In reference to the European Central Bank, the fund proposed that further extensions to the quantitative easing process should be considered. In a statement released by the IMF, it said, “The program should be extended if there is not sufficient improvement in inflation consistent with meeting medium-term price stability objectives.”

Concerns on the state of the global economy have been thrust back to the top of the world leader’s agendas, with the sudden collapse of the Chinese stock market creating wide-spread concern that international growth could be impacted by the now volatile market. The IMF suggested that forecasts for the remainder of 2015 were now effectively defunct, particularly when regarding the fact that growth for the US, Japan and the Eurozone had not yet reached the levels predicted at the start of the financial year.

Issues were noted as being of a higher concern in poorer economy’s, especially where dependence on US based funding and a reliance on demand on China for export were dominant.

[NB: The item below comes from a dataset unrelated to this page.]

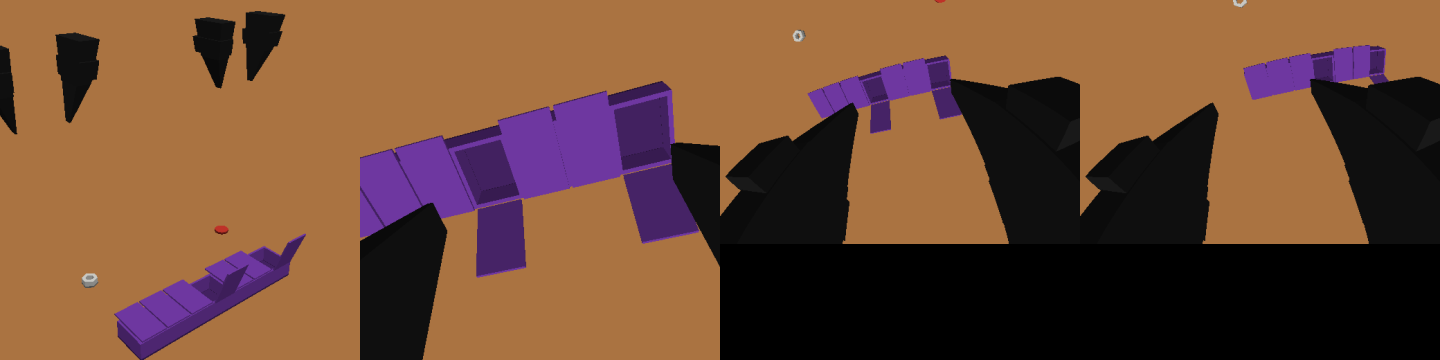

The fund suggested that, “After six years of demand weakness, the likelihood of damage to potential output is increasingly a concern.” The fund backed this statement by proposing an adjustment in international efforts to improve labour markets, as this would increase demand and growth for the medium term.

Perhaps most concerning is the consistency of the G20 ministers to follow through with agreements made at previous summits. The University of Toronto recently calculated that only 63 per cent of commitments made at last Novembers summit in Brisbane had been adhered to by attending countries.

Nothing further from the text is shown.